United States District Court, W.D. Pennsylvania

October 18, 2019

HANNAH HARRIS, Plaintiff,
v.
MIDAS, et al., Defendants.

          MEMORANDUM ORDER ON PRETRIAL MOTIONS

          CATHY BISSOON JUDGE

         Pending before the Court are several pretrial motions filed by Plaintiff Hannah Harris (“Harris”) and Defendants 413 Lower Burrell Auto Center, Ltd.; Auto Systems Center, Ltd.; Trent Kight; Max Auto Supply Company; Midas Auto & Tire Experts; Midas Auto Service Experts; and Ken Shick[1] (collectively “Defendants”[2]), and their respective Responses.[3] For the reasons below, the Court resolves these motions as follows:

• Defendants' Motion in Limine to Exclude the Contents of an Illegal Audio Recording (Doc. 91) is DENIED.
• Defendants' Motion in Limine to Preclude “Admission” Testimony of Anthony DiGuilio (Doc. 93) is GRANTED.
• Defendants' Motion in Limine to Exclude Plaintiff's Proposed Expert, Susan Strauss (Doc. 95) is GRANTED.
• Defendants' Motion in Limine to Bifurcate Trial Pursuant to F.R.C.P. 42(b) (Doc. 97) is DENIED.
• Defendants' Motion in Limine to Preclude Tort Claims (Doc. 99) is DENIED.
• Plaintiff's Motion in Limine to Exclude Irrelevant and Unfairly Prejudicial Evidence Pursuant to Federal Rules of Evidence 401, 402, 403, and 404 (Doc. 101) is GRANTED in part and DENIED in part.
• Plaintiff's Motion in Limine to Exclude the Testimony of Michael E. Thase, M.D. (Doc. 103) is GRANTED in part and DENIED in part.

         ANALYSIS

         1. Defendants' motion in limine to exclude the contents of an illegal audio recording (Doc. 91) is denied.

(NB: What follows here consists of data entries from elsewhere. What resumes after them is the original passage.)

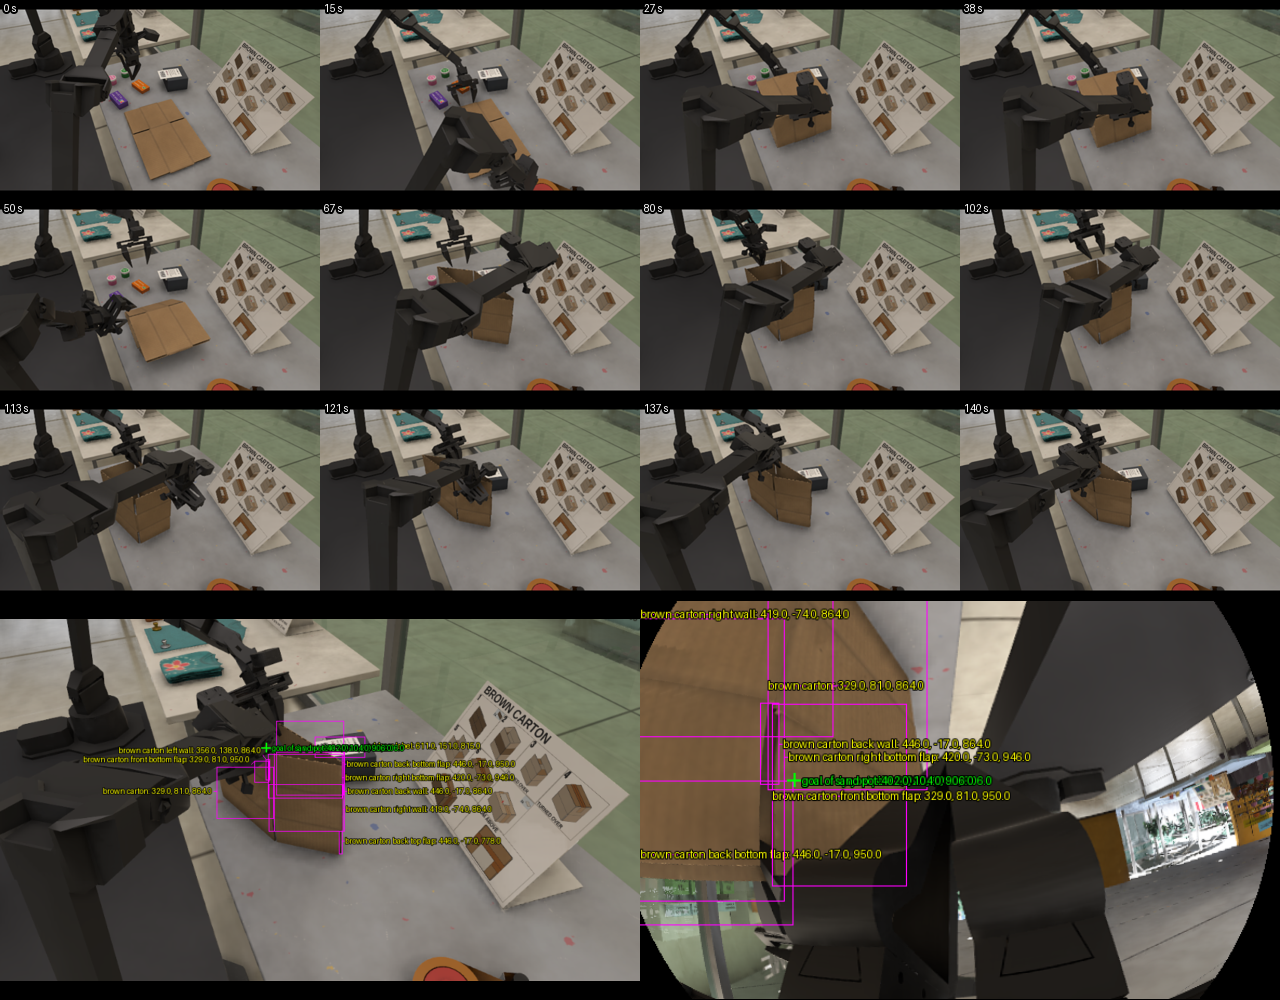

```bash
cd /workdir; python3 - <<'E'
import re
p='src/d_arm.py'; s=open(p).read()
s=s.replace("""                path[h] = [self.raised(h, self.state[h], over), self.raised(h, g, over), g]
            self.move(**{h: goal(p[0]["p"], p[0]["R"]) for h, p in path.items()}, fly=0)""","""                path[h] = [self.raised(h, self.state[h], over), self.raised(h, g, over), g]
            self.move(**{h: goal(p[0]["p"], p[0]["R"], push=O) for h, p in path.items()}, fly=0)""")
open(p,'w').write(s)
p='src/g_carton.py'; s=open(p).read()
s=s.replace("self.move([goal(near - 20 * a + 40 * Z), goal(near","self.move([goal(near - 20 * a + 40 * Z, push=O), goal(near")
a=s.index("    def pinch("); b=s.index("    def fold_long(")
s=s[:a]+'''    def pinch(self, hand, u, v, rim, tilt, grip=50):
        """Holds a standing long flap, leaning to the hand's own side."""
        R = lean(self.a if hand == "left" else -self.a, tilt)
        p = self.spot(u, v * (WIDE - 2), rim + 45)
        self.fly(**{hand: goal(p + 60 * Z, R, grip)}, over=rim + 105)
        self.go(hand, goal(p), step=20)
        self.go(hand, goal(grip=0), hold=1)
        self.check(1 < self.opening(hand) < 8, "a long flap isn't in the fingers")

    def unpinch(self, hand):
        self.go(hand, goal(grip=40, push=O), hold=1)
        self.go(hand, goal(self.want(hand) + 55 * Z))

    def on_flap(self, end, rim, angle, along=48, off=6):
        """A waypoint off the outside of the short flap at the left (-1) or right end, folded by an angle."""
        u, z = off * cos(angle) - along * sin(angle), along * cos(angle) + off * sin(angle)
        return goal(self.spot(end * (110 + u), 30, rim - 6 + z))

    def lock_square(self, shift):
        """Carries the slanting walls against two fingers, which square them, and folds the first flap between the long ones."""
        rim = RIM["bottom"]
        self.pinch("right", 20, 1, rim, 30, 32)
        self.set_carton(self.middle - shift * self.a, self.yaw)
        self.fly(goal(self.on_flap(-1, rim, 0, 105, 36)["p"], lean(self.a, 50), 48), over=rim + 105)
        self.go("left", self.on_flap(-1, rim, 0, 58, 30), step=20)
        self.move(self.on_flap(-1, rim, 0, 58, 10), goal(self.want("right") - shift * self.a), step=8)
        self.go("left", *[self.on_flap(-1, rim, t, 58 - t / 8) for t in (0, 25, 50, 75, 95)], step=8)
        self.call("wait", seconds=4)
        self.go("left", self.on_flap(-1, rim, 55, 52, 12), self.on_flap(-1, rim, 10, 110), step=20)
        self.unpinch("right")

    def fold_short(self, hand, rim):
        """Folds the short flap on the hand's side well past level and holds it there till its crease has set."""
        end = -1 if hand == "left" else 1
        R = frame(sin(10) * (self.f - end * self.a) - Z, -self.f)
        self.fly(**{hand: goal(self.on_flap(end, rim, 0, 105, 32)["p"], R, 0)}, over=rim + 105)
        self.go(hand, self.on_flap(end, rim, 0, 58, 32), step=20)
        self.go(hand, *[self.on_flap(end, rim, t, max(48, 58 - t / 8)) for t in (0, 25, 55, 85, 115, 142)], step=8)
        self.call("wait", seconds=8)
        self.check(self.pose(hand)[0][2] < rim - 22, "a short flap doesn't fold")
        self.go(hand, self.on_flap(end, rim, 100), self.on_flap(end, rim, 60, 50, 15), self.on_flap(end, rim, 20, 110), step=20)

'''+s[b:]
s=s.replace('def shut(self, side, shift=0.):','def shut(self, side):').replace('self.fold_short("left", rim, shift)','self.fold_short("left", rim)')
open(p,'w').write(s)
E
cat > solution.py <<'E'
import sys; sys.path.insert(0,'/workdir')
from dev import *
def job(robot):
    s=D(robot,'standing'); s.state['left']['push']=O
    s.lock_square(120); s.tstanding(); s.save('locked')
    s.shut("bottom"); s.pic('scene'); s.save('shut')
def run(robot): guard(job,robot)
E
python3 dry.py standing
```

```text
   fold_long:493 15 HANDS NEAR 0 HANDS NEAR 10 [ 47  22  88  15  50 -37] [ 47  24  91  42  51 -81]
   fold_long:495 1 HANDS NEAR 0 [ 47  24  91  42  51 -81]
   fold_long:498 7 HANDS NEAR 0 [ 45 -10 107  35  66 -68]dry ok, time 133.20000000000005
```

         Defendants move to exclude an audio recording made by Plaintiff of an interaction she had with Defendant Ken Shick on the afternoon of July 9, 2016. It is not in dispute that the recording was made without Mr. Shick's consent. In support of their motion, Defendants first argue that Plaintiff violated the Pennsylvania Wiretapping and Electronic Surveillance Control Act (“Wiretap Act”) by making the recording, and because it is “an illegal audio recording” it cannot be admitted in this federal action.

         In her Response, Plaintiff argues that “Defendants' lengthy analysis of the Pennsylvania Wiretap Act is irrelevant” because federal law controls the admissibility of evidence in this case. Irrespective of whether the Plaintiff violated Pennsylvania law in making the recording, under the Federal Rules of Evidence, Plaintiff contends the tape is admissible. Furthermore, Plaintiff avers that no violation of the Wiretap Act occurred, as Mr. Shick has no reasonable expectation of privacy in the recorded conversation and she had a reasonable expectation that Mr. Shick was about to commit a crime of violence.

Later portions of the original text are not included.